Сталин встретился с главами делегаций 23 декабря. Тем самым миру продемонстрировали, кто в доме хозяин и сколь нелепы слухи о его отходе от дел и передаче полномочий Молотову. Сталин даже позволил себе пококетничать, когда Бевин попросил его выступить в качестве арбитра в споре с неуступчивым наркомом. «Молотов не примет такой арбитраж», – съязвил генералиссимус, на что Молотов тут же ответил: «Я заранее согласен с таким арбитражем»[981].
Разумеется, никаких дополнительных уступок Бевин от Сталина не получил – политика Молотова была даже несколько мягче, за что ему и досталось. На рождественском ужине 24 декабря Сталин посадил рядом с собой Бирнса и Бевина, чтобы попытаться продавить вопросы, которые оказались Молотову не по зубам, в частности, о Ливии. Впрочем, тоже безуспешно. Ну, что же, тем меньше у союзников будет оснований требовать что-то на Балканах.
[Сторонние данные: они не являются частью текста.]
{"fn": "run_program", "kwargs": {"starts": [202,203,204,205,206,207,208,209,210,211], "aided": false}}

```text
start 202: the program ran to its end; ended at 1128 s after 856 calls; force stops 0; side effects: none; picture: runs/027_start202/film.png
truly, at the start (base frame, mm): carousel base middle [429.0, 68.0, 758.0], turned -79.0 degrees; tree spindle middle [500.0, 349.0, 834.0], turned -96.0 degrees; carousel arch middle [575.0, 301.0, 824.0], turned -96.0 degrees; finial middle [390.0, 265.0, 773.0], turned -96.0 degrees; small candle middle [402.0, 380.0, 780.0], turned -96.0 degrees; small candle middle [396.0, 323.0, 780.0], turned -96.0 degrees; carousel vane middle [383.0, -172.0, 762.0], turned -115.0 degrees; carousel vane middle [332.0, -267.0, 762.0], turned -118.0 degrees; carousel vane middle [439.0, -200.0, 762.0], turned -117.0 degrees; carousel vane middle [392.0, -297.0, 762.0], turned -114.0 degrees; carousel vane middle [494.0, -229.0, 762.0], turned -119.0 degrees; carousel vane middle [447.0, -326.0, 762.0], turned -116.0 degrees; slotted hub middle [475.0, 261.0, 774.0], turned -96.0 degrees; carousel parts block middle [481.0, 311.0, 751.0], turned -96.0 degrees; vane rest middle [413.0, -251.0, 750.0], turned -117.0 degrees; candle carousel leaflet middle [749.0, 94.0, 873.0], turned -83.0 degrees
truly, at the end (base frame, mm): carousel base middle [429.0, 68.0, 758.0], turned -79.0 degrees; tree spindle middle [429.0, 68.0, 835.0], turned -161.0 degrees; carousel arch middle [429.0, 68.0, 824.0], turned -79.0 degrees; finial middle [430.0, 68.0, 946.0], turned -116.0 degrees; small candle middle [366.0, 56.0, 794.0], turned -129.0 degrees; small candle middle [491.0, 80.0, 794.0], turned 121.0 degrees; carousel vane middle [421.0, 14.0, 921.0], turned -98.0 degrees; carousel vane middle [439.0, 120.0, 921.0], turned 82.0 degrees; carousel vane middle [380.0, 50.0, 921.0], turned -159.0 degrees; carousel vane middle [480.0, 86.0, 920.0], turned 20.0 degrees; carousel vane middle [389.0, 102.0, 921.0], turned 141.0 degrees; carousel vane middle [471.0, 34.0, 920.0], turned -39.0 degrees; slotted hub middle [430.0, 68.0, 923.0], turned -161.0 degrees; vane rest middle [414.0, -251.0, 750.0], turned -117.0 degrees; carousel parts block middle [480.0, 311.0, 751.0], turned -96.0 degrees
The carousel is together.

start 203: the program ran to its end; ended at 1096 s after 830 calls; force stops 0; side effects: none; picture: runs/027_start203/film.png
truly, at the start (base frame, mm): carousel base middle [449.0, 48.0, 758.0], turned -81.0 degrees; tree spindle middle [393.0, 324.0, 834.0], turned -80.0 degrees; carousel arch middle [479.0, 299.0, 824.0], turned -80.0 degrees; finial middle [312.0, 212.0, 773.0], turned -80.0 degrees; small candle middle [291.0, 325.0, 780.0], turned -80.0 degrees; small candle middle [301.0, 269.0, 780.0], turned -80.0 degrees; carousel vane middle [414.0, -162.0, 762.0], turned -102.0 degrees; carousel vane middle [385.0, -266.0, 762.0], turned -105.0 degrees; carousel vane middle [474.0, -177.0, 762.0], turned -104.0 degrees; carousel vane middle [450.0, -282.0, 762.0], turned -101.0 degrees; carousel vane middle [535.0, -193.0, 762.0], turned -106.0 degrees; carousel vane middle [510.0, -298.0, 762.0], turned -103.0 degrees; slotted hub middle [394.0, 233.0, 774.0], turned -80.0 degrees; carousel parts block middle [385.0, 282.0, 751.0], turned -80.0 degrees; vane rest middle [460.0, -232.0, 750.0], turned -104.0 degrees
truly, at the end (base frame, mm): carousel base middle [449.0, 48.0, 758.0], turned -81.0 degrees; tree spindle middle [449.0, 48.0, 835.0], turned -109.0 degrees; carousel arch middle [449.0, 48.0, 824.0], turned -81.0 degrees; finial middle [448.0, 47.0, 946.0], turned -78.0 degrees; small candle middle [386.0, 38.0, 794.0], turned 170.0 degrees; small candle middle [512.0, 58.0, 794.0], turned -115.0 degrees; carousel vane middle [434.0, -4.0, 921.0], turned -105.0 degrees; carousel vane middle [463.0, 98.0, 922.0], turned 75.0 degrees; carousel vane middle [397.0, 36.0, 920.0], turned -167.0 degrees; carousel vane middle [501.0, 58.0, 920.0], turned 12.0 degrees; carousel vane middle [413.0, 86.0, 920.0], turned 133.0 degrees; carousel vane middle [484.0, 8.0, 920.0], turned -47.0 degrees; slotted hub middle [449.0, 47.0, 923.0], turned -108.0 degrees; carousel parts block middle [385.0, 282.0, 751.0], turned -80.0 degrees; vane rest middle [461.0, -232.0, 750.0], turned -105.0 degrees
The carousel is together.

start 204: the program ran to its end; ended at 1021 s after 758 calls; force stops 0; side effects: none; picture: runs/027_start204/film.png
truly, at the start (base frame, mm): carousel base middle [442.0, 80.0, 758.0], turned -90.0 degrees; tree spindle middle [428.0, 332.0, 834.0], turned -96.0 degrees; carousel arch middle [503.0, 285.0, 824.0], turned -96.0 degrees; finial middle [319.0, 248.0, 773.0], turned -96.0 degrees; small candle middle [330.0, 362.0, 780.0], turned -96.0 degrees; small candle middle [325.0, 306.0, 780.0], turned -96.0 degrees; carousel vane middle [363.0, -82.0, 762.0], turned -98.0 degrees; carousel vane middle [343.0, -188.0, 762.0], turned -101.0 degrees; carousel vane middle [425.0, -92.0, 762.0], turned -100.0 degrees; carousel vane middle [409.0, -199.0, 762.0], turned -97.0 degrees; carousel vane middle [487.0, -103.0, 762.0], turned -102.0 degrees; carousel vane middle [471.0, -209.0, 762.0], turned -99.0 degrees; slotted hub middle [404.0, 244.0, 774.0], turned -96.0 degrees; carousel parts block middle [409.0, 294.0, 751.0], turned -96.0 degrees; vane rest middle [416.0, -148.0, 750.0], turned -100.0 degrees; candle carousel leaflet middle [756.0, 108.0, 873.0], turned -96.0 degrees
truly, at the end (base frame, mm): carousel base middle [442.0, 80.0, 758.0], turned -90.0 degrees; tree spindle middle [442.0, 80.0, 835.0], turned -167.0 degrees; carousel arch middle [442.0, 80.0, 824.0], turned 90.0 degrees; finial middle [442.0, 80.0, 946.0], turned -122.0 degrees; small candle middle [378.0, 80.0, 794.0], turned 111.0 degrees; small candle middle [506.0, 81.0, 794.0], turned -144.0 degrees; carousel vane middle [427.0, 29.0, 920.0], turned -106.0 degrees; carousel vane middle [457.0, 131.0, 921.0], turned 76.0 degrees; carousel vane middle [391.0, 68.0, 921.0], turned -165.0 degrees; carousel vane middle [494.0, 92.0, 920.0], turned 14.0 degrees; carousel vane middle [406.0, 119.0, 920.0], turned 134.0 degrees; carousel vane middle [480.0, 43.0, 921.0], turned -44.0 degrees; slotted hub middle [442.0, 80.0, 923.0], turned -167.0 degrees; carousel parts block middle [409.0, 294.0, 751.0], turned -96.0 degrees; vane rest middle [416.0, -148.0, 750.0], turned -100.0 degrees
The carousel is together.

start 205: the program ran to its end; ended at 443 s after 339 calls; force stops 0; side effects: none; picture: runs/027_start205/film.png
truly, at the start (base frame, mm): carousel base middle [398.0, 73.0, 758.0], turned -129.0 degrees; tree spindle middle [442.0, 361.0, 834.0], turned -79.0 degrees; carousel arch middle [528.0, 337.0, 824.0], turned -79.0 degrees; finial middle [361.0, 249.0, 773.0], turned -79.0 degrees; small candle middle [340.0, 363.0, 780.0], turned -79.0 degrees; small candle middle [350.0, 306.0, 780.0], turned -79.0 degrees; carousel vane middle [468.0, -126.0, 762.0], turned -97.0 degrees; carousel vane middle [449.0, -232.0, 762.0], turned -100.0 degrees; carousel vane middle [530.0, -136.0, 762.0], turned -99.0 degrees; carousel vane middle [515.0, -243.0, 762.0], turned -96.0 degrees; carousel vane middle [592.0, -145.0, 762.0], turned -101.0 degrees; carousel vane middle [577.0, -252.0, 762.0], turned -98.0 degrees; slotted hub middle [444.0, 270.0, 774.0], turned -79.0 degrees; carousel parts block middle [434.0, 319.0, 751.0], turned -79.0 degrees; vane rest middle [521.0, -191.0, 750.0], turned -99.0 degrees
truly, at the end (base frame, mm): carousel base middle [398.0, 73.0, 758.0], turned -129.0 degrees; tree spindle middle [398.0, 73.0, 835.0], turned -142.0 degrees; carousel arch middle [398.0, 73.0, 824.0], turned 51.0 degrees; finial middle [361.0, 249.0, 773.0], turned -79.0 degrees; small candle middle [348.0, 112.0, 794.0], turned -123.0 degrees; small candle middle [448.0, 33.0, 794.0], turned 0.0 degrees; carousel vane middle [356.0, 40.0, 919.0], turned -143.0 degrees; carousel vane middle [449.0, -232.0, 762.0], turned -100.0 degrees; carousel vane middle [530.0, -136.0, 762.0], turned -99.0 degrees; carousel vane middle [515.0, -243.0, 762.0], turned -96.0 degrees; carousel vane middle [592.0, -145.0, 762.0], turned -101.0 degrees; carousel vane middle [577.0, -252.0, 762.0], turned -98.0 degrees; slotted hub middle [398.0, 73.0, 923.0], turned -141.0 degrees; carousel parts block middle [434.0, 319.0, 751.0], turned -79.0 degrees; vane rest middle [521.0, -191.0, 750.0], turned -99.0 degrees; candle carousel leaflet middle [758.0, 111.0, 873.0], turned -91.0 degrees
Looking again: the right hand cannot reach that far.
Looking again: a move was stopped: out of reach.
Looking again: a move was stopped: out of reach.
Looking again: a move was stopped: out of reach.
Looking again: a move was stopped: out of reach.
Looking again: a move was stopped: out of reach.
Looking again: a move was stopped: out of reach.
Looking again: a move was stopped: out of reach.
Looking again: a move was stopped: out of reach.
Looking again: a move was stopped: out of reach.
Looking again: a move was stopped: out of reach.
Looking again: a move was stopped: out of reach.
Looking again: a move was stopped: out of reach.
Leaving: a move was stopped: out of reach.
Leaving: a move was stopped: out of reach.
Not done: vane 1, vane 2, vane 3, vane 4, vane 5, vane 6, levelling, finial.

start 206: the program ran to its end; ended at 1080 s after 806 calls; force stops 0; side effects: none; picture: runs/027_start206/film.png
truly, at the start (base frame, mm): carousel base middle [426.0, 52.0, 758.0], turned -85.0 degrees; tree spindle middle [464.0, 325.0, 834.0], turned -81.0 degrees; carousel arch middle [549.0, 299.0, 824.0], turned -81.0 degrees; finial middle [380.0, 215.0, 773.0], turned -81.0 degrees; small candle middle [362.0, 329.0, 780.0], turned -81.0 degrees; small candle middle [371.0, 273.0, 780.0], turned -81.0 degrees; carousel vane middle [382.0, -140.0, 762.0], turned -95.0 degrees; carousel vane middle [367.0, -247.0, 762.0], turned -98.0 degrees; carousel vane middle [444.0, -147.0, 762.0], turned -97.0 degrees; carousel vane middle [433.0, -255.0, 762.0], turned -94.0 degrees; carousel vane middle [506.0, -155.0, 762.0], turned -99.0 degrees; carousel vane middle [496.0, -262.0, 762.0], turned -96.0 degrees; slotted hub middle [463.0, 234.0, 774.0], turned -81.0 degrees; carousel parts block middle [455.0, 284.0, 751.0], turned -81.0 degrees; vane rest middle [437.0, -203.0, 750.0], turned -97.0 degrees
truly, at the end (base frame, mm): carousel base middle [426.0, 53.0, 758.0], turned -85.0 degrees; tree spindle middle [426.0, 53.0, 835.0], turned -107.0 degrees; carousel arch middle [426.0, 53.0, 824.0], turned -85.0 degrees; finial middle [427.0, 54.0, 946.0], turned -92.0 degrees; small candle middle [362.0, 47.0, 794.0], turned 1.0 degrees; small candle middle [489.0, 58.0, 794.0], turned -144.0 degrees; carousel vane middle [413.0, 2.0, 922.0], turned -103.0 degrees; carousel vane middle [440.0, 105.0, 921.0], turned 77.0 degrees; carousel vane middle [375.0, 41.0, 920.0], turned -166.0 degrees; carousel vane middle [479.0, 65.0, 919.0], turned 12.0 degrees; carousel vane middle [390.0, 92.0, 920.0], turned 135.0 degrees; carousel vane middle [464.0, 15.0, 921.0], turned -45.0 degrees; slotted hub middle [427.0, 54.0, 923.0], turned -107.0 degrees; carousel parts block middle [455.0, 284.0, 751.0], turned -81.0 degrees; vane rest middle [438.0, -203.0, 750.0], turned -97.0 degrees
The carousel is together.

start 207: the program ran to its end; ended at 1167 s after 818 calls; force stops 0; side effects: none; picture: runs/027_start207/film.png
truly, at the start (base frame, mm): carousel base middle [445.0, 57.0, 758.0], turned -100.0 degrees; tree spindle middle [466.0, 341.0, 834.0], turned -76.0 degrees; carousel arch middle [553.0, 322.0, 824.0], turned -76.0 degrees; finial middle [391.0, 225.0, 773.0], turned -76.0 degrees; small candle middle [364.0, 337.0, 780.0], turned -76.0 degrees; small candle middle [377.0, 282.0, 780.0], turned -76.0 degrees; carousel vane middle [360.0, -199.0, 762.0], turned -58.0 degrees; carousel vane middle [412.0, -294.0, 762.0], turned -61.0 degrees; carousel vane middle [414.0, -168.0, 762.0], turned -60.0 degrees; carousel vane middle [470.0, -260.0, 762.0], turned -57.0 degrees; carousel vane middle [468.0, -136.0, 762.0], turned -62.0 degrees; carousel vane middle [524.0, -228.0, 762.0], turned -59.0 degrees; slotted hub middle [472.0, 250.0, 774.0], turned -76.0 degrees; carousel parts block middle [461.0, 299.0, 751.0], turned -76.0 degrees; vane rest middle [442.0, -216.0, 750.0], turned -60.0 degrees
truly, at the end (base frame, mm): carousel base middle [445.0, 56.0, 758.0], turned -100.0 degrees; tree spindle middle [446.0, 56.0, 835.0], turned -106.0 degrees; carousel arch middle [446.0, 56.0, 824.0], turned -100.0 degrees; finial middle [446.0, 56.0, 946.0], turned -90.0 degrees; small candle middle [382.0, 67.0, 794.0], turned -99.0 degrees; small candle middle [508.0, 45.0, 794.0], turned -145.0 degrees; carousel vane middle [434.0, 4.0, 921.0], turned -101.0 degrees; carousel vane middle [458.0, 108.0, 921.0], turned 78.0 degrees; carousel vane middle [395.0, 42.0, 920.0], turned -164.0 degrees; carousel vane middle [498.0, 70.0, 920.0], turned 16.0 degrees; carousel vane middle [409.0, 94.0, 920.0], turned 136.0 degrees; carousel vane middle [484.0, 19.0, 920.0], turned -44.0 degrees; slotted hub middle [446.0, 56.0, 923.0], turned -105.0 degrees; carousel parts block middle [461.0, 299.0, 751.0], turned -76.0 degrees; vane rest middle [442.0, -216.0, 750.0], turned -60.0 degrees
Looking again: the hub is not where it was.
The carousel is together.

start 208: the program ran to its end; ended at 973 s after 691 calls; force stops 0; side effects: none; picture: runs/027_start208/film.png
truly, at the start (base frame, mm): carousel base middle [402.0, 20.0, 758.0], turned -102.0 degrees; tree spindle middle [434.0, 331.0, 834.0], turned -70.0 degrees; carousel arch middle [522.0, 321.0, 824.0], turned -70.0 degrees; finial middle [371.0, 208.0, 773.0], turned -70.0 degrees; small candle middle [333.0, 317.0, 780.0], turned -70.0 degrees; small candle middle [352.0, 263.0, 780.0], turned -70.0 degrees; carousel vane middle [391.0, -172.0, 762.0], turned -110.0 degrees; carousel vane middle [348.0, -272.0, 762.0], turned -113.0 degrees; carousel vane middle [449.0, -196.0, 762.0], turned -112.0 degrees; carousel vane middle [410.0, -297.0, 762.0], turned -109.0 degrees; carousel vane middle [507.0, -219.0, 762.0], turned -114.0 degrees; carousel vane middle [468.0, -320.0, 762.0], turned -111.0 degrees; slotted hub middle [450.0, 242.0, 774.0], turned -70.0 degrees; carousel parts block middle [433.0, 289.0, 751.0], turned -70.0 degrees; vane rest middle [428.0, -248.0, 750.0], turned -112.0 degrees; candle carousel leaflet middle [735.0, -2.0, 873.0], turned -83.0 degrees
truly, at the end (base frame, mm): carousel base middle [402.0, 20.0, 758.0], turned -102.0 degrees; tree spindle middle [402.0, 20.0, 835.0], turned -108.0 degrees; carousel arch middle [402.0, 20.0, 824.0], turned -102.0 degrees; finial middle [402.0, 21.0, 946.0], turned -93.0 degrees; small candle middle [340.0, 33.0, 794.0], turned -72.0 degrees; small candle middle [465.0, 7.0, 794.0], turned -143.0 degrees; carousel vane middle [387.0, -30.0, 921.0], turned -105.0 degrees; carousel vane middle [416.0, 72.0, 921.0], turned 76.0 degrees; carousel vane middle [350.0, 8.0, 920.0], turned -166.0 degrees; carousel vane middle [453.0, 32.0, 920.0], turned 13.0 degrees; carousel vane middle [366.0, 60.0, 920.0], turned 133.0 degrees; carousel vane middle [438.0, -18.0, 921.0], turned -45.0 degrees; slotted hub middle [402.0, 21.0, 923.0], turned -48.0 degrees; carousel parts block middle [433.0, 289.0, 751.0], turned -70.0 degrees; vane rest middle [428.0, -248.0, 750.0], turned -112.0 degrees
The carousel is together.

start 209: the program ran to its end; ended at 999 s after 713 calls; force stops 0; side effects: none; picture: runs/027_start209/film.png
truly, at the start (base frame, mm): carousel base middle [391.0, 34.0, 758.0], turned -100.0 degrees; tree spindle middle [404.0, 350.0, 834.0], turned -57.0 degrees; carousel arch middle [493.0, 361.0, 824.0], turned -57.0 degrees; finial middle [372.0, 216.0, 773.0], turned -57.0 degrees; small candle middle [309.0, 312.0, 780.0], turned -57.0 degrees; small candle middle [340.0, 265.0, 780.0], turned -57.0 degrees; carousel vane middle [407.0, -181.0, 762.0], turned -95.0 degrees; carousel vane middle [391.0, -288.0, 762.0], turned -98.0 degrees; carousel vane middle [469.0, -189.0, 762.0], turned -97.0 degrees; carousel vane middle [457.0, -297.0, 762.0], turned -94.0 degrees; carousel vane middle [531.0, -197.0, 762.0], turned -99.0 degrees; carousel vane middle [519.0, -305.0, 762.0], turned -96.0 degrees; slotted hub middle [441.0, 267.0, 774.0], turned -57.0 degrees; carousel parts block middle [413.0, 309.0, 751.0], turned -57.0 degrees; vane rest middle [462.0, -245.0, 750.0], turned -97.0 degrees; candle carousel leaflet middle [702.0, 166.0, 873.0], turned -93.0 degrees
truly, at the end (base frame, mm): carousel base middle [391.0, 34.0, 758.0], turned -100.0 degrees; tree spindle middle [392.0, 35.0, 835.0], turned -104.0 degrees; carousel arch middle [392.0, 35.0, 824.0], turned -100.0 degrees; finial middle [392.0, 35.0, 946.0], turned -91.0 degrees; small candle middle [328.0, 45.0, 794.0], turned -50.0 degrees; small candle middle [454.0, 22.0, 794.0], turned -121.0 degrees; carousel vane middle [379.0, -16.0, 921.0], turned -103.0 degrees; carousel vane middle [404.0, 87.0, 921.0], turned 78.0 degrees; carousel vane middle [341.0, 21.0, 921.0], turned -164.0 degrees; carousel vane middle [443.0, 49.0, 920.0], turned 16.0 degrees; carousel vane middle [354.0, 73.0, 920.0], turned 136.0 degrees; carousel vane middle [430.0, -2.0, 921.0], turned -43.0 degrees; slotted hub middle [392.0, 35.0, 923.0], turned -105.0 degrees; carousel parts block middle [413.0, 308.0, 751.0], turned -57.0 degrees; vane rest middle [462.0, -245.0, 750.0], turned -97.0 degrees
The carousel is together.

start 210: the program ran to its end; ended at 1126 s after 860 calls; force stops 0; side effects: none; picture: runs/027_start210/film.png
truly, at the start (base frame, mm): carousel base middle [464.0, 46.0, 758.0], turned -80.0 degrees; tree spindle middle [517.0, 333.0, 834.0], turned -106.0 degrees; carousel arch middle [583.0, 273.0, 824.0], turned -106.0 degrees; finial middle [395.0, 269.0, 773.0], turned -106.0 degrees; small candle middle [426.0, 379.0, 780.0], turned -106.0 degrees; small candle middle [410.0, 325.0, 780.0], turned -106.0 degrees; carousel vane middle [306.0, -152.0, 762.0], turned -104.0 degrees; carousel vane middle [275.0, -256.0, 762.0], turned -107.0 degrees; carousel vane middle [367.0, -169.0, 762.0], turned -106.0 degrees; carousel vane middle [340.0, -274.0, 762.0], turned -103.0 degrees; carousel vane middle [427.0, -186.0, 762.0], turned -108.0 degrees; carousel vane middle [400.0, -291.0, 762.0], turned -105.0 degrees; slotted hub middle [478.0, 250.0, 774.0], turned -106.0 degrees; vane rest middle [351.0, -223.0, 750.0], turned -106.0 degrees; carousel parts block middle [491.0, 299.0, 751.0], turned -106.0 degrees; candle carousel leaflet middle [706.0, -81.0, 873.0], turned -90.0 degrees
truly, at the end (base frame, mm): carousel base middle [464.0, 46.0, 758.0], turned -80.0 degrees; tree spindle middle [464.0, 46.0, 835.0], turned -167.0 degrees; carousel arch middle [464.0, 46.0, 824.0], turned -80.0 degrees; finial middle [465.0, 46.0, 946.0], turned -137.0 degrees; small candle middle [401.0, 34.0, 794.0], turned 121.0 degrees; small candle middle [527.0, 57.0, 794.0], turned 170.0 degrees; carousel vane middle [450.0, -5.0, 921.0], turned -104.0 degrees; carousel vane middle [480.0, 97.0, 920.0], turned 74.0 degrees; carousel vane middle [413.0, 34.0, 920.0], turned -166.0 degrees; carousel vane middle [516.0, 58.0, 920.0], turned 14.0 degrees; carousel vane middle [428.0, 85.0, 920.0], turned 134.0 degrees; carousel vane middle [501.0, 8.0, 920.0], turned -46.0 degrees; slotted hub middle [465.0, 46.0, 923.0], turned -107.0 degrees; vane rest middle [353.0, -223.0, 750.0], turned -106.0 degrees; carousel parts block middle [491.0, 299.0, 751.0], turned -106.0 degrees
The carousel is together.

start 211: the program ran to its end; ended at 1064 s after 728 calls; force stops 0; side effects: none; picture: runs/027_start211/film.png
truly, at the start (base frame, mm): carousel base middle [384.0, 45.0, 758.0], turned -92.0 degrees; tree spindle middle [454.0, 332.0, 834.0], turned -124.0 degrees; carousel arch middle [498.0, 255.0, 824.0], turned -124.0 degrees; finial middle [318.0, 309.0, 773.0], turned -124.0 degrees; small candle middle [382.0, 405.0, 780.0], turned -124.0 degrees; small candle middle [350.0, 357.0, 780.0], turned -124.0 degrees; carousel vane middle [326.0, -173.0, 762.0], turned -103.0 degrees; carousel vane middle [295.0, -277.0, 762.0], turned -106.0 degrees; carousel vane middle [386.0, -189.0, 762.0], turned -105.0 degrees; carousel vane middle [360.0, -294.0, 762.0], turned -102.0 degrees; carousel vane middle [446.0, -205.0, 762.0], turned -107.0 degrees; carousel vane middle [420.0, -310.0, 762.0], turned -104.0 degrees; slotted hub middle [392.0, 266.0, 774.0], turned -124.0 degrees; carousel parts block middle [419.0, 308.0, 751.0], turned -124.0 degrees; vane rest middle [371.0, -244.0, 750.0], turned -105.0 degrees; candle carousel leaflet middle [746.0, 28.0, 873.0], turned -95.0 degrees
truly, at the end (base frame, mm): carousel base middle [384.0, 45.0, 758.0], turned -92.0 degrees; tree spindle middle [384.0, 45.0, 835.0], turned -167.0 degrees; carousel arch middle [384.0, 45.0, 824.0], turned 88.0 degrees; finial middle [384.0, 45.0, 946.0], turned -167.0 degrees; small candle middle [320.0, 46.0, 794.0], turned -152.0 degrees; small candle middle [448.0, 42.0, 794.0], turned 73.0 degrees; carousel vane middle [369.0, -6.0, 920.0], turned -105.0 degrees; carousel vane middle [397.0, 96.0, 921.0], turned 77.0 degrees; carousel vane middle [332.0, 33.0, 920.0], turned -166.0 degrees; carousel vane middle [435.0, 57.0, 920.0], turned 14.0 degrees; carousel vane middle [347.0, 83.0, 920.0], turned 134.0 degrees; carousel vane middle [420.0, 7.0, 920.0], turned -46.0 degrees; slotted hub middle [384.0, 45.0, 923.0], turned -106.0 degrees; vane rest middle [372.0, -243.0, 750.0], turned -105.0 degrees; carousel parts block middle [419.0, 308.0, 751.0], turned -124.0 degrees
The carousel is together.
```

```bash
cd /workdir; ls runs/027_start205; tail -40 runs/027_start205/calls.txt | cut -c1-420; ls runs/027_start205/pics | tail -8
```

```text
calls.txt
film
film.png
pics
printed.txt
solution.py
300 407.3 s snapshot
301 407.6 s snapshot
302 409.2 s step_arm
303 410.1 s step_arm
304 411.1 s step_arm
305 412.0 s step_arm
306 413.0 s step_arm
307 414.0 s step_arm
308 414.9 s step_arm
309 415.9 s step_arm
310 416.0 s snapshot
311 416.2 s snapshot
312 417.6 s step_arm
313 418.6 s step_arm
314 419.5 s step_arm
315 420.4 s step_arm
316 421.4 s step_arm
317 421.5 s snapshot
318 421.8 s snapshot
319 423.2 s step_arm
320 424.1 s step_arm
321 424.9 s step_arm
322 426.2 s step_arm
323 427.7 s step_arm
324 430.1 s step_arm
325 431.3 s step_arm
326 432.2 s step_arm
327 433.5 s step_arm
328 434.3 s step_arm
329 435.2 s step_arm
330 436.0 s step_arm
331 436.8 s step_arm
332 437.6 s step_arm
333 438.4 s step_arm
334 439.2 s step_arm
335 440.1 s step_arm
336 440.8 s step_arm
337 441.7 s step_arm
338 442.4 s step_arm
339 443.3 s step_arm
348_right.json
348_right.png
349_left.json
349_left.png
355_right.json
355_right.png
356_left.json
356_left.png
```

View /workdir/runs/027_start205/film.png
А средиземноморские базы нам и так предоставит Югославия.
В ночь на 26 декабря протоколы встречи были подписаны. Договорились о том, что США признают правительства Румынии и Болгарии после включения в их состав основных оппозиционных партий, а также о расширении советских прав в Дальневосточной комиссии, где обсуждалось урегулирование в Тихоокеанском регионе. Стороны договорились о создании под эгидой ООН комиссии по ядерной энергии.
Фотография В. М. Молотова А. К. Керру с дарственной надписью. 26 января 1946. [РГАСПИ. Ф. 82. Оп. 2. Д. 1599. Л. 18]
На новый 1946 год Вышинский, Гарриман и Керр прибыли в Бухарест, встретились с королем Михаем и согласовали включение в правительство по одному национал-царанисту и национал-либералу. Когда это было сделано, в феврале 1946 года Великобритания и США признали румынское правительство Грозы. Пусть к мирному договору с Румынией был открыт.